Pourquoi ce sourire ?

56 8 129
                                    

Craignez le sexe faible !



La Crue...


Un bruit assourdissant qui fait trembler la terre

Remonte par mes pieds, remonte par mes veines ;

Le colossal barrage édifié avec peine

Surplombe avec orgueil nos monuments amers.

La main sur un rocher, j'écoute son cœur battre ;

Je guette ses sursauts, j'écoute ses humeurs ;

Je sens sous la montagne un incessant labeur :

Le feu de la fureur que rien ne peut abattre.

Le jour est bientôt là où l'homme apprivoisé

Redeviendra sauvage et fuira les enclos.

La neige sur le feu rejoindra les nuées.

Le vaniteux barrage tremble dans la bataille,

Mais des rayons déjà en percent la muraille.

Le jour après la nuit ne vient jamais trop tôt.





Prologue

[...]

Jeudi 7 octobre.

Lorsque tu es rentrée, je l'ai su au sursaut que j'ai eu en entendant claquer la porte. Tout de suite après, j'ai senti tes pas, lourds et précipités, ébranler la maison jusqu'au fond de mes entrailles. Et j'ai eu peur. Peur de voir ton visage, peur d'être là, devant toi, impuissant. Abject à force d'être inutile et de poser quand même mes yeux sur toi, de te juger, malgré moi, et de me retrouver condamné par ton regard, par tes larmes. Alors je n'ai rien dit. Je suis resté immobile, tremblant, les yeux baissés pour ne pas croiser le regard acéré de ma conscience. Et j'ai attendu.

Le téléviseur affichait une collection d'images sans queue ni tête, vertigineuse valse stroboscopique de couleurs, de lumières, d'une crudité violente et aguicheuse, que je laissais ruisseler sur mon esprit comme un baume apaisant, lénifiant. Un repos mérité après une dure journée de labeur. Bien sûr.

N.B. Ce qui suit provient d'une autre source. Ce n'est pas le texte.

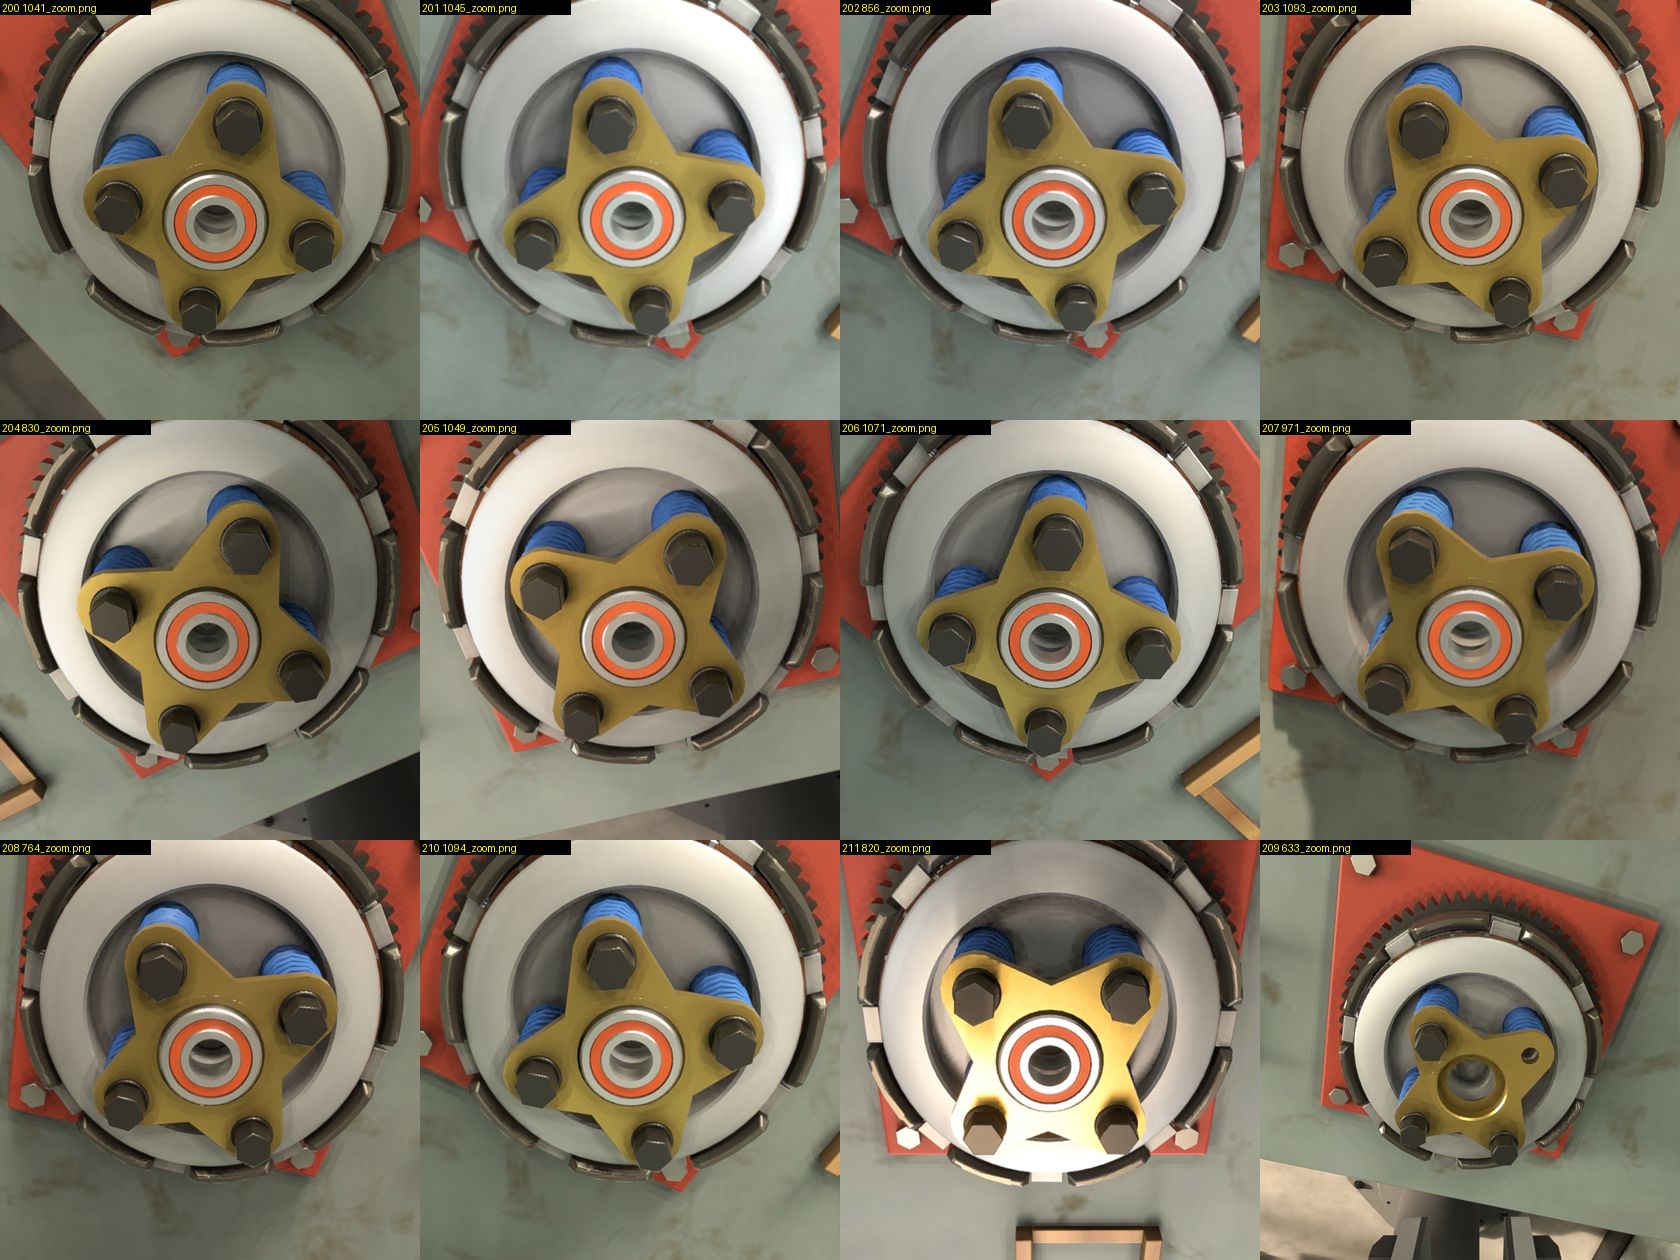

Puis, ça a été l'heure du dîner, et j'ai éteint l'écran d'un mouvement de télécommande pesant de dégoût et d'appréhension. Mes chaussons ont laborieusement frotté le sol jusqu'à la cuisine et, mécaniquement, mes mains ont désemballé, versé, remué et pressé quelques boutons. La vaisselle s'est cognée aux meubles et, après un ballet sans âme mais bien rôdé, le repas a été prêt et je me suis figé, debout devant la table dressée comme un obstacle insurmontable entre nous, obstruant ma gorge et drainant mes forces. De longues secondes se sont écoulées avant que je parvienne enfin à articuler quelques mots d'une platitude si désolante qu'ils sont retombés à mes pieds sans pouvoir briser ce mur de silence qui nous sépare. J'ignore comment j'ai fait, mais il m'est resté encore assez de force ou de lâcheté pour répéter mon appel sans me précipiter à ta rencontre. Je ne sais pas comment c'est possible, mais j'existais encore assez pour toi pour que tu m'entendes et que tu me rejoignes.

Les chaises qui grincent sur le carrelage, la vaisselle qui tinte, les mâchoires qui mastiquent. Le silence qui oppresse. Et qui creuse comme un acide des tranchées glacées de désespoir. La table qui n'en finit pas de s'allonger entre tes yeux rougis et moi. Et, dans un nouveau claquement sec, la porte de ta chambre qui coupe net toute perspective de retrouver le bonheur.